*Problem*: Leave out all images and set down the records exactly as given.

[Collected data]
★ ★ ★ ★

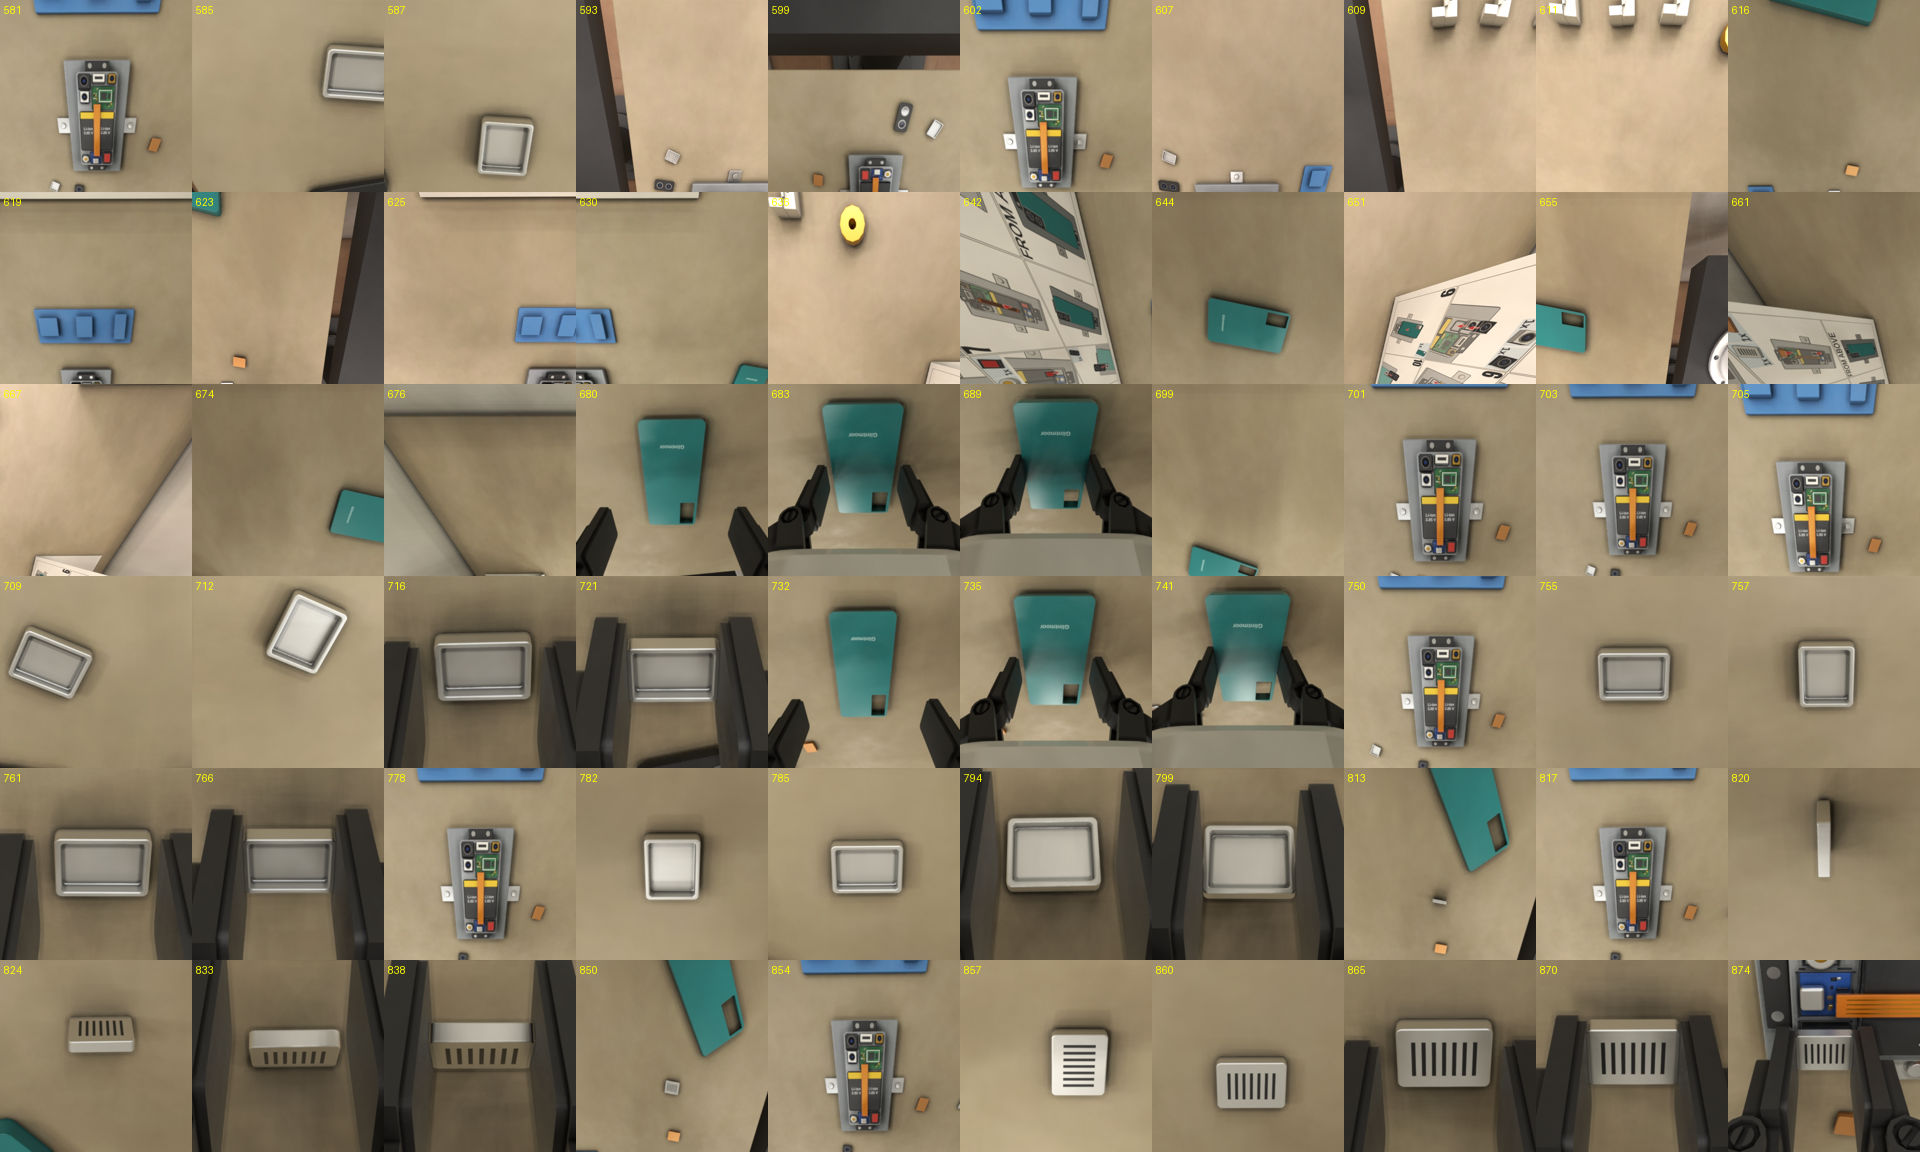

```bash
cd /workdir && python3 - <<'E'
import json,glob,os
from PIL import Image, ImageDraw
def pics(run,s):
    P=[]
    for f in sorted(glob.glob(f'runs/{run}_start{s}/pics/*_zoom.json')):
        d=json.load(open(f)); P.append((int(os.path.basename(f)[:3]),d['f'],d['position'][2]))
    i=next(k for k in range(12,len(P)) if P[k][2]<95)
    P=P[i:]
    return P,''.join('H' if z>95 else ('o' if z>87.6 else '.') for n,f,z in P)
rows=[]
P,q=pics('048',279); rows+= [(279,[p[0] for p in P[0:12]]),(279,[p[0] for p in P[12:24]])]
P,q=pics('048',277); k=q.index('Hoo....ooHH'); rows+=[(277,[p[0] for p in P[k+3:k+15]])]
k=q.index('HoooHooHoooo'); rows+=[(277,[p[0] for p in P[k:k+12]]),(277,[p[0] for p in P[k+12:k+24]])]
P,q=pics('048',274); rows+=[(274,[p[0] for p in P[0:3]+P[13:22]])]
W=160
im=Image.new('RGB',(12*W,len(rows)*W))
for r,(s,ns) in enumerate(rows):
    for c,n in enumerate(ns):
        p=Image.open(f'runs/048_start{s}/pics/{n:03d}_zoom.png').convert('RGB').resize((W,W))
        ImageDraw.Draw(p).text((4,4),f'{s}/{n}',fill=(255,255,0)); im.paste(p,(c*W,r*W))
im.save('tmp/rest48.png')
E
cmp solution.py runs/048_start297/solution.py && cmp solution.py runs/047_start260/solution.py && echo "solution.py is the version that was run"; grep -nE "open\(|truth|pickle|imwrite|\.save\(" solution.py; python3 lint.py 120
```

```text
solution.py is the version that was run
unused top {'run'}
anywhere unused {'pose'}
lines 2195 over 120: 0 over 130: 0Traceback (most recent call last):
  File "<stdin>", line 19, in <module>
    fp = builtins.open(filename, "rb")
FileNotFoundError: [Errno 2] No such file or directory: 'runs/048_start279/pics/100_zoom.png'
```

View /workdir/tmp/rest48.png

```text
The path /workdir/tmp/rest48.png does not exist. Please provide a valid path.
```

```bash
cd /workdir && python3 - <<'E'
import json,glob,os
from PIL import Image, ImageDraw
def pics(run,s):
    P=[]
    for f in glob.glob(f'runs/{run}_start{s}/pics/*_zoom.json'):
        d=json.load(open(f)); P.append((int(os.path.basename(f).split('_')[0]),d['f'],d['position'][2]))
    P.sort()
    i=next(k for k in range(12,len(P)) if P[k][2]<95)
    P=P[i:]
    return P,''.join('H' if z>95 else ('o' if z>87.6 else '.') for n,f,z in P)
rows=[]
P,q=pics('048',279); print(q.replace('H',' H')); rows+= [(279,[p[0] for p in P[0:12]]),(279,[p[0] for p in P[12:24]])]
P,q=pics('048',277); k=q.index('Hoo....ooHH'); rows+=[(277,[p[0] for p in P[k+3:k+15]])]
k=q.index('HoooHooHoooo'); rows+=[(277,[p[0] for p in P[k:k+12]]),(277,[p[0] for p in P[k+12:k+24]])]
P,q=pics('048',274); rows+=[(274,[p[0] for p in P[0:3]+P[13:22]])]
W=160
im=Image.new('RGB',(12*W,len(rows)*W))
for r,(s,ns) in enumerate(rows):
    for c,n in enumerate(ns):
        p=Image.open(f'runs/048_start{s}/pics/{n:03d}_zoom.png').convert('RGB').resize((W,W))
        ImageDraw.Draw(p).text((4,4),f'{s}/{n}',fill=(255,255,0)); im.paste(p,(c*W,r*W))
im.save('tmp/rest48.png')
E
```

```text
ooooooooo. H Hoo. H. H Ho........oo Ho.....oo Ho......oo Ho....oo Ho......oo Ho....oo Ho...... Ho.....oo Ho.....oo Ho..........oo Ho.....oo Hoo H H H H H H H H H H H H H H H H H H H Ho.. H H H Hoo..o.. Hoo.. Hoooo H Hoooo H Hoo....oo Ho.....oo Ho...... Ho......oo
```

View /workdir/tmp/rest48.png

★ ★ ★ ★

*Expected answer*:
```bash
cd /workdir && python3 - <<'E'
import json,glob,os
from PIL import Image, ImageDraw
def pics(run,s):
    P=[]
    for f in sorted(glob.glob(f'runs/{run}_start{s}/pics/*_zoom.json')):
        d=json.load(open(f)); P.append((int(os.path.basename(f)[:3]),d['f'],d['position'][2]))
    i=next(k for k in range(12,len(P)) if P[k][2]<95)
    P=P[i:]
    return P,''.join('H' if z>95 else ('o' if z>87.6 else '.') for n,f,z in P)
rows=[]
P,q=pics('048',279); rows+= [(279,[p[0] for p in P[0:12]]),(279,[p[0] for p in P[12:24]])]
P,q=pics('048',277); k=q.index('Hoo....ooHH'); rows+=[(277,[p[0] for p in P[k+3:k+15]])]
k=q.index('HoooHooHoooo'); rows+=[(277,[p[0] for p in P[k:k+12]]),(277,[p[0] for p in P[k+12:k+24]])]
P,q=pics('048',274); rows+=[(274,[p[0] for p in P[0:3]+P[13:22]])]
W=160
im=Image.new('RGB',(12*W,len(rows)*W))
for r,(s,ns) in enumerate(rows):
    for c,n in enumerate(ns):
        p=Image.open(f'runs/048_start{s}/pics/{n:03d}_zoom.png').convert('RGB').resize((W,W))
        ImageDraw.Draw(p).text((4,4),f'{s}/{n}',fill=(255,255,0)); im.paste(p,(c*W,r*W))
im.save('tmp/rest48.png')
E
cmp solution.py runs/048_start297/solution.py && cmp solution.py runs/047_start260/solution.py && echo "solution.py is the version that was run"; grep -nE "open\(|truth|pickle|imwrite|\.save\(" solution.py; python3 lint.py 120
```

```text
solution.py is the version that was run
unused top {'run'}
anywhere unused {'pose'}
lines 2195 over 120: 0 over 130: 0Traceback (most recent call last):
  File "<stdin>", line 19, in <module>
    fp = builtins.open(filename, "rb")
FileNotFoundError: [Errno 2] No such file or directory: 'runs/048_start279/pics/100_zoom.png'
```

View /workdir/tmp/rest48.png

```text
The path /workdir/tmp/rest48.png does not exist. Please provide a valid path.
```

```bash
cd /workdir && python3 - <<'E'
import json,glob,os
from PIL import Image, ImageDraw
def pics(run,s):
    P=[]
    for f in glob.glob(f'runs/{run}_start{s}/pics/*_zoom.json'):
        d=json.load(open(f)); P.append((int(os.path.basename(f).split('_')[0]),d['f'],d['position'][2]))
    P.sort()
    i=next(k for k in range(12,len(P)) if P[k][2]<95)
    P=P[i:]
    return P,''.join('H' if z>95 else ('o' if z>87.6 else '.') for n,f,z in P)
rows=[]
P,q=pics('048',279); print(q.replace('H',' H')); rows+= [(279,[p[0] for p in P[0:12]]),(279,[p[0] for p in P[12:24]])]
P,q=pics('048',277); k=q.index('Hoo....ooHH'); rows+=[(277,[p[0] for p in P[k+3:k+15]])]
k=q.index('HoooHooHoooo'); rows+=[(277,[p[0] for p in P[k:k+12]]),(277,[p[0] for p in P[k+12:k+24]])]
P,q=pics('048',274); rows+=[(274,[p[0] for p in P[0:3]+P[13:22]])]
W=160
im=Image.new('RGB',(12*W,len(rows)*W))
for r,(s,ns) in enumerate(rows):
    for c,n in enumerate(ns):
        p=Image.open(f'runs/048_start{s}/pics/{n:03d}_zoom.png').convert('RGB').resize((W,W))
        ImageDraw.Draw(p).text((4,4),f'{s}/{n}',fill=(255,255,0)); im.paste(p,(c*W,r*W))
im.save('tmp/rest48.png')
E
```

```text
ooooooooo. H Hoo. H. H Ho........oo Ho.....oo Ho......oo Ho....oo Ho......oo Ho....oo Ho...... Ho.....oo Ho.....oo Ho..........oo Ho.....oo Hoo H H H H H H H H H H H H H H H H H H H Ho.. H H H Hoo..o.. Hoo.. Hoooo H Hoooo H Hoo....oo Ho.....oo Ho...... Ho......oo
```

View /workdir/tmp/rest48.png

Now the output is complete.